Mentre in tutto il mondo apprezzano i prodotti siciliani e all’Expo fanno la fila per conoscerli, i piccoli produttori sul territorio sono in ginocchio schiacciati dall’invasione di prodotti dall’estero e dalla scarsa tracciabilità degli stessi una volta introdotti nel nostro mercato. Crollano i prezzi dei prodotti agricoli nelle campagne palermitane con ripercussioni su tutta la filiera che non riesce più a sostenere i costi di produzione. I dati riferiti dalla Coldiretti sulla base delle elaborazioni dell’Istat sull’inflazione a marzo (dati Ismea) su Palermo rispecchiano quelli nazionali: si va dal -30 per cento per il grano duro, fino al – 41 per cento per le arance, rispetto all’anno scorso, ma la situazione è precipitata anche per quanto riguarda gli allevatori. In particolare il prezzo per il grano duro, e Palermo è una delle province che ne produce di più in Sicilia, al chilo è arrivato a oscillare tra i 22 e i 25 centesimi. Quello dell’olio tra i 2.50 e i 3 euro al litro. Ma sui terreni della provincia del capoluogo si produce anche vino e ortofrutta.

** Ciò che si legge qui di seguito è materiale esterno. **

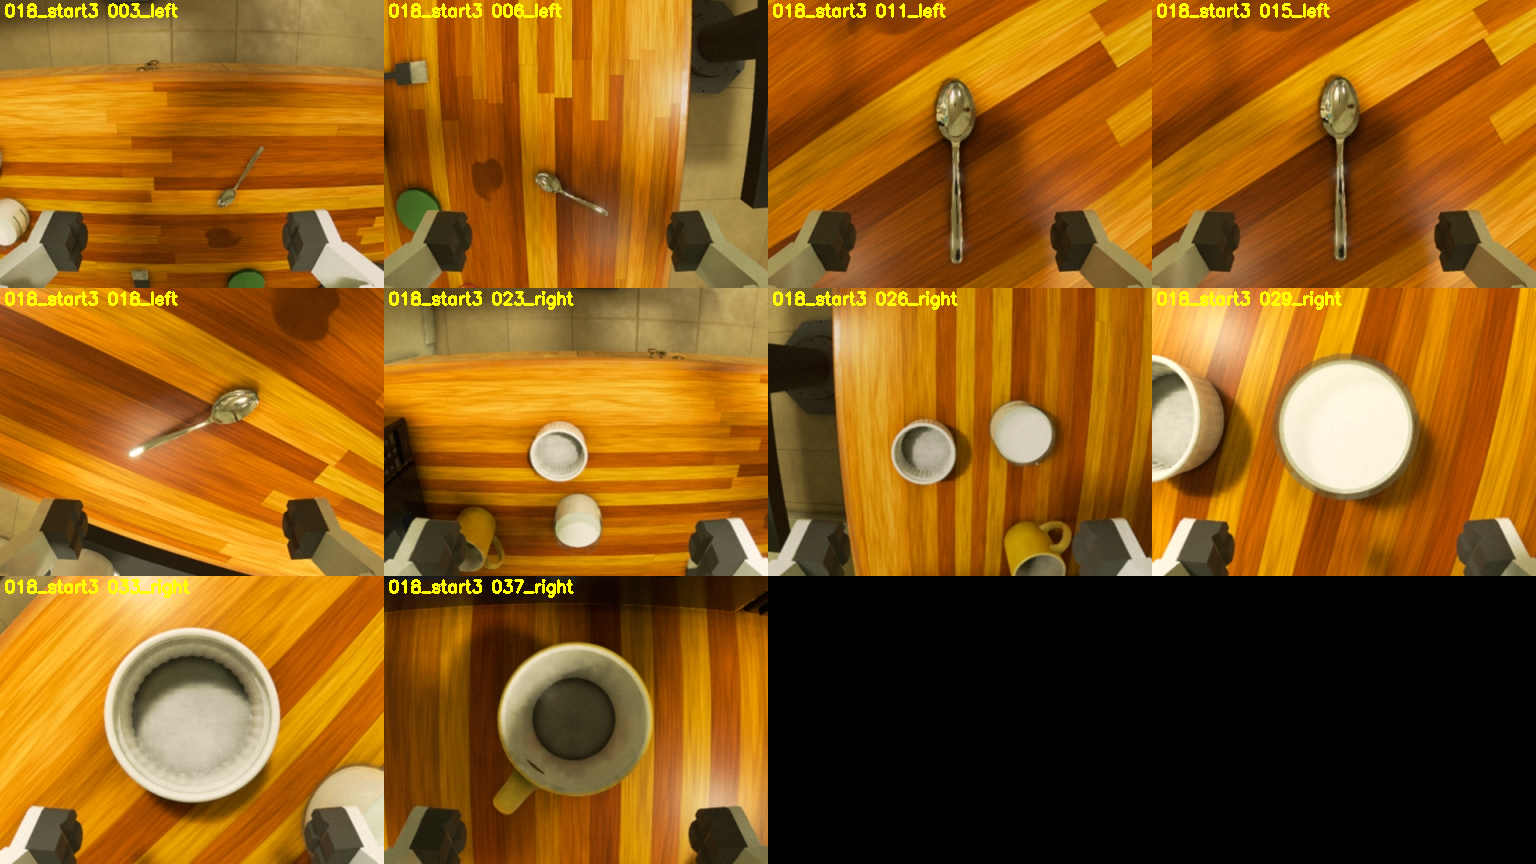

«Nelle campagne – sottolinea la Coldiretti – la situazione è drammatica. Anticipo dei calendari di maturazione, accavallamento dei raccolti, varietà tardive diventate precoci, con eccesso di offerta prima e crollo della disponibilità poi, sono solo alcuni degli effetti dell’andamento climatico anomalo sulle coltivazioni». Sotto accusa anche le condizioni favorevoli concesse al Marocco per pomodoro da mensa, arance, clementine, fragole, cetrioli, zucchine, aglio, olio di oliva, all’Egitto per fragole, uva da tavola, finocchi e carciofi. Il problema parte «dalla tracciabilità dei prodotti che produciamo – dice Alessandro Chiarelli presidente Coldiretti regionale e provinciale – si tratta di una battaglia di liceità. Nessuna goccia di olio o vino che viene dall’estero dovrebbe essere spacciata come prodotto del territorio. Per non parlare del grano dove assistiamo all’ennesimo gioco delle tre carte». In Puglia e Sicilia afferma Chiarelli «sono arrivate navi cariche di grano provenienti da Canada, Brasile, Ucraina, facendo si che le produzioni del territorio cadano come prezzo». Stesso discorso per quanto riguarda l’ortofrutta che arriva dal Marocco. «Le arance marocchine devono restare marocchine, gravissimo che vengano spacciate come nostre».
In più, i Paesi da cui provengono i prodotti freschi o i semilavorati non rispetterebbero le regole osservate dai produttori locali, denuncia ancora l’associazione degli agricoltori. L’accordo con il Marocco, riferisce Coldiretti, in particolare è fortemente contestato dai produttori agricoli perché nel paese africano è permesso l’uso di pesticidi pericolosi per la salute che sono vietati in Europa ma anche perché le coltivazioni sono realizzate in condizioni di dumping sociale per il basso costo della manodopera. Per esempio, precisa ancora Chiarelli «da noi è vietato aggiungere zucchero al vino per aumentare di un grado il tasso alcolico della bevanda». «Se si sapesse che il panino che si compra dal panificio è prodotto con il grano ucraino anziché quello di Corleone il consumatore sarebbe libero di decidere tra quale dei prodotti scegliere» e aggiunge: «Lo stesso vale per i formaggi come la ricotta di qualità. Si dovrebbe sapere con che cosa è prodotto il cannolo, spesso farcito con semilavorati congelati importati dalla Romania».
«In parte è il sistema di aiuti della Pac (Politica Agricola Comune) – spiega Guido Bissanti docente al dipartimento di Agraria dell’università di Palermo ed ex membro del consiglio nazionale dell’ordine degli agronomi – che agevola le grosse catene di distribuzione che coprano a minor prezzo e dall’altro lato stanno mettendo in ginocchio i piccoli produttori agricoli del territorio. I mercati liberi rappresentano così un nuovo colonialismo in doppiopetto». Ma c’è un altro aspetto da considerare che potrebbe contribuire, secondo l’esperto, alla soluzione del problema. Oltre a favorire il crollo dei prezzi, il viaggio delle derrate agricole fa sì che si «emettano molti inquinanti cosa che incide sugli accordi del protocollo di Kyoto. Se applicassimo al viaggio delle derrate agricole una tassa sull’emissione di anidride carbonica si potrebbe dare una regolata anche all’arrivo dei prodotti agricoli in eccesso».